Everything in his body was out of whack.
He showed me that when he bit his right index finger, his left arm flapped like a chicken's wing.

If I pressed on his stomach, his legs kicked.

He tried for two years to get me to help him commit suicide, but I refused.
Finally he told me that he was going to go out in front of an 19-wheeler unless I helped him.

All he wanted me to do was to open the back gate in a vacant house that had a swimming pool. The house was owned by people who lived in the Bay Area.
So I told him to make one last try to open the gate--he was in an electric wheelchair--and if he couldn't, I'd open the gate for him.

He made one last try and opened the gate, so I was off the hook.

I missed it when he told me he was to do it that night.
He said, "It's been really great knowing you," which in the context of the conversation I thought was just a compliment.

When I went out to see him the next day, there was a memorial set up for him.

I still miss him.

But I oppose doctor-assisted suicide.
All you have to do is look at Dr. Walter Vandereycken, a Belgian psychiatrist considered the world's greatest expert on anorexia nervosa.

In 2007, one of his patients reported that he'd been having sex with his female patients for decades.
Before she could testify against him, another psychiatrist euthanized her for depression, which was illegal at the time in Belgium but suddenly became legal.

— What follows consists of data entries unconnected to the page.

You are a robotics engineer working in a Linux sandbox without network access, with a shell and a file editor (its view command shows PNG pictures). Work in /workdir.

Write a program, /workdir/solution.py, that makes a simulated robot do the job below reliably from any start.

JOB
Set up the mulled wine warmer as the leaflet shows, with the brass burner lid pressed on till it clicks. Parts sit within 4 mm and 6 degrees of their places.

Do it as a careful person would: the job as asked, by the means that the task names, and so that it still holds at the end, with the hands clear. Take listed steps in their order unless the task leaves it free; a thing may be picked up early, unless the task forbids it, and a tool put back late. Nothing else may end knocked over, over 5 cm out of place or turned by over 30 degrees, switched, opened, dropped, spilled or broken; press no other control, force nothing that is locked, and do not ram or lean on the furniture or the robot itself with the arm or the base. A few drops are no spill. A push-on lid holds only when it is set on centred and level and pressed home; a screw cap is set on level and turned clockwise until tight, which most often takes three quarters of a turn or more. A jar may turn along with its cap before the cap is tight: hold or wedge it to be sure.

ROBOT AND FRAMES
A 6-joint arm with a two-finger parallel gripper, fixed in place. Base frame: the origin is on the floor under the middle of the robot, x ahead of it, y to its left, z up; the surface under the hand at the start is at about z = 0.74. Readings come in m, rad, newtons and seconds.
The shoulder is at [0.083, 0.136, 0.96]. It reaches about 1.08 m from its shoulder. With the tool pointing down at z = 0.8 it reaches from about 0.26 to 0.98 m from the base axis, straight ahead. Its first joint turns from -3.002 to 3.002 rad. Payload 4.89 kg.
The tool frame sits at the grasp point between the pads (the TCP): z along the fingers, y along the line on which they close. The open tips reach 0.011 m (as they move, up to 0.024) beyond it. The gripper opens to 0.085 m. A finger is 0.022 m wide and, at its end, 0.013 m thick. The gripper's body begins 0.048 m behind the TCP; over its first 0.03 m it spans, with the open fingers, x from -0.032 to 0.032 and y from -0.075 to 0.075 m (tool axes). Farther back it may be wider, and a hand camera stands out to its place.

Every single state and country that offers doctor-assisted suicide ends up with doctors murdering patients.
This is because a mentally sound doctor is there to HELP as much as possible.

No doctor should WANT to euthanize patients.

The answer is to provide hospice care that essentially has no limits to the preventing of suffering. Palliative care.
When my father went into hospice, they explained that the hospice never withholds food or water. As long as the patients wants them, they're given.

We were asked if we wanted to put a PICC line into my father to feed him after he began refusing food, but we declined.
"He'll refuse food because he no longer feels hunger pangs. And he'll refuse water when his kidneys shut down," we were told.

BUT.

We could have essentially kept him alive for months.

Nobody pressured us one way or the other.